Not listening to John Carter anymore. It’s not funny now. Riding naked through the wastes of Farigha is, but barely. The fact is, I’m ready to find a cave somewhere, pitch the pop tent, and wait to die. There’s no one alive on this planet as far as I can tell. I have no way of communicating with the Compact. I’d say I’m Robinson Crusoe or Mark Watney, but Crusoe was stranded on Old Earth. He had Indians he could trade with. He had Spaniards or Englishmen or whoever who could pick him up if they happened by. Hell, if he were so inclined, he could probably have swum to civilization. And Watney was one planet over from Earth. Sure, it took months to get to Mars back then.
But Crusoe and Watney had an advantage I don’t have. They were fictional characters. Their authors would save them because that was the whole point of their stories. I, on the other hand, am going to die for real. I had hoped it would be in my sleep during extreme old age after a terrific meal and Amy overexerting me to satiate her own appetite. More likely, I’ll freeze to death or suffocate or die of some bug that’s in the life support system.
Or I’ll swallow that whole tub
e of Vicodin.
And with that cheery note, I’m going to sign off for the day.
DAY 9:
ON THE ROAD TO SOLARIA
LOG ENTRY: 0902 22-Sagan, 429
Good morning! Miss me? Probably not, since you read or listened to the last log entry only a few moments ago. But the timestamp should clue you in that I’ve been silent and sulky for a few days. And why not? I woke up and sent the rover the rest of the way to Helium and expected the same thing.
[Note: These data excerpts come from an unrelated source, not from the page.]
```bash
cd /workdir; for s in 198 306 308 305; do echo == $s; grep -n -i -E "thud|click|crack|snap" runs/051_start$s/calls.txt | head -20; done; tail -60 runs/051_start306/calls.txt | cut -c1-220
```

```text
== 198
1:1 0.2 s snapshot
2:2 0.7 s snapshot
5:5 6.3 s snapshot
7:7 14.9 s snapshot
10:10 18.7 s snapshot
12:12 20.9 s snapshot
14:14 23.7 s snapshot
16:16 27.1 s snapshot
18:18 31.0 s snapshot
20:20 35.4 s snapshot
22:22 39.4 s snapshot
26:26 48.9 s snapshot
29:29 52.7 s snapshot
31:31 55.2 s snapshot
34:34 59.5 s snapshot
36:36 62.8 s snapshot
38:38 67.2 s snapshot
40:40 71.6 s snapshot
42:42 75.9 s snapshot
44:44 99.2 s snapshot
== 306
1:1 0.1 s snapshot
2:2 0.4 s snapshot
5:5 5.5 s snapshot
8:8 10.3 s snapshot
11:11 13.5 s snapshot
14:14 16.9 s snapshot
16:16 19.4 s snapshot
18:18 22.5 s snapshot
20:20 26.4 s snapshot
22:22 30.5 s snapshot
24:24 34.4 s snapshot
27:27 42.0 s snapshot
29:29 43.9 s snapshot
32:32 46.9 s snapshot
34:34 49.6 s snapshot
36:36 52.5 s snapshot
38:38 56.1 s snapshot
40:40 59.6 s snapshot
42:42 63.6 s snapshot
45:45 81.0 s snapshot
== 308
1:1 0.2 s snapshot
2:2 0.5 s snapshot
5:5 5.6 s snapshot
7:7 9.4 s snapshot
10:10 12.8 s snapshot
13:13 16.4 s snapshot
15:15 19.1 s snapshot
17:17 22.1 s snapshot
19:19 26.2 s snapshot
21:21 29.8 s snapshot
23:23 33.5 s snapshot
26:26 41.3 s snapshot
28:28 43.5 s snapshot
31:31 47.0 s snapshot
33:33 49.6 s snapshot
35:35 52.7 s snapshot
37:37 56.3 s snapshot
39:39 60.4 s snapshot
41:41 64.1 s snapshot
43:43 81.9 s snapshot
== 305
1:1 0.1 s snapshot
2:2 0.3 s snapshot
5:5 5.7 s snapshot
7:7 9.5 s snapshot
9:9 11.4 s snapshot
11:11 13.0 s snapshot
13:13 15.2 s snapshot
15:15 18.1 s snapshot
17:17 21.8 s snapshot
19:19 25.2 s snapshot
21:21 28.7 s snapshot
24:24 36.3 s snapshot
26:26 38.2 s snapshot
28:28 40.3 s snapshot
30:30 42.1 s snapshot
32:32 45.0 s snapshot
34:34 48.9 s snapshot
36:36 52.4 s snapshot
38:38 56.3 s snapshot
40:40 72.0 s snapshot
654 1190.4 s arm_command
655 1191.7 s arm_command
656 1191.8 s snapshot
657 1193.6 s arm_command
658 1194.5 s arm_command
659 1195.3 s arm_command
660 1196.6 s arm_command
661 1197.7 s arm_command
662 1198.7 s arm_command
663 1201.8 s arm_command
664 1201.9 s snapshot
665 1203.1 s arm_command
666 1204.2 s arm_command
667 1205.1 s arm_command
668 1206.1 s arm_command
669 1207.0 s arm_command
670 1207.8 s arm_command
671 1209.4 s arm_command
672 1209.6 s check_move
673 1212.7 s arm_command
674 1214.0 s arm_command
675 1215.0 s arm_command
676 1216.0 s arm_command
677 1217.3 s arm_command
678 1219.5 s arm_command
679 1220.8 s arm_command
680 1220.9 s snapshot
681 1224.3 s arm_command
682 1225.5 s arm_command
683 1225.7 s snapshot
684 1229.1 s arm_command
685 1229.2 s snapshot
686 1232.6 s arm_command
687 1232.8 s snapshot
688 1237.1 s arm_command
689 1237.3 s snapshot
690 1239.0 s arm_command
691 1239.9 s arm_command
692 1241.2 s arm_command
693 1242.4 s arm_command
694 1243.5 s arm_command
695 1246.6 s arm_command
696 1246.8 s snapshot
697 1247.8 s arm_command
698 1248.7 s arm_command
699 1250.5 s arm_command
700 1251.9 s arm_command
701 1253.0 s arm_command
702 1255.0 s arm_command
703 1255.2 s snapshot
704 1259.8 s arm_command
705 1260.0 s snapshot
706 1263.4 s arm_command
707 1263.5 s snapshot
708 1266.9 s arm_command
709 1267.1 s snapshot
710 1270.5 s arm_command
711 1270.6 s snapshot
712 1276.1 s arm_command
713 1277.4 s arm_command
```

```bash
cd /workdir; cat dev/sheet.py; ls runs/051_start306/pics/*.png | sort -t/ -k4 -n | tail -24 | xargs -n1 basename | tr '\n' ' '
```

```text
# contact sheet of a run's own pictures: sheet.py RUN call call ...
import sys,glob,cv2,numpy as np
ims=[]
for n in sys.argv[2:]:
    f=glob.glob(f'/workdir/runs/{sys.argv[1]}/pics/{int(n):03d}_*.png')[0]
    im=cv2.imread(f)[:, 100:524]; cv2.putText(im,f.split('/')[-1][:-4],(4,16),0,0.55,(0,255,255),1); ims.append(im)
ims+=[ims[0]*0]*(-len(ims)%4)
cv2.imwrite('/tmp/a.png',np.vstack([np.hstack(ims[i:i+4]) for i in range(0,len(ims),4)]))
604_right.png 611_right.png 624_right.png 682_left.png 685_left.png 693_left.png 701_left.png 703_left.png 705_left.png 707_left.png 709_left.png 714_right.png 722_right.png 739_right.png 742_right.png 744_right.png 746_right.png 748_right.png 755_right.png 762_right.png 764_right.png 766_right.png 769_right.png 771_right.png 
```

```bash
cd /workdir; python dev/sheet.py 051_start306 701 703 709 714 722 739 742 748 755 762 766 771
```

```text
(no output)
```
I was not disappointed. Which disappointed me. Helium? Glass pancake, this one in a valley and still steaming, still smoking even. I drove along the rim of the crater and just moved on. I was too depressed to think about it or talk about it.
Right now, I am two hours from Equalia. Don’t ask. I don’t know what the name means, either. In fact, town names are strange enough back in civilization. I still can’t get used to a settlement with the name “Helium.” I expect another glass pancake, but guess what. Beyond Equalia lie several pit stops, sealed supply caves for when the trips between domes get longer. I might even find out I’m not alone on the planet. Even if I am, I can break for the night and maybe breathe some air that I haven’t breathed a few dozen times before. The recycling system and the oxygenator work fine, and the pop tent has given me space to stretch out, but it really is start to smell like stale John Farno in here – body odor, vomit, piss, bad breath.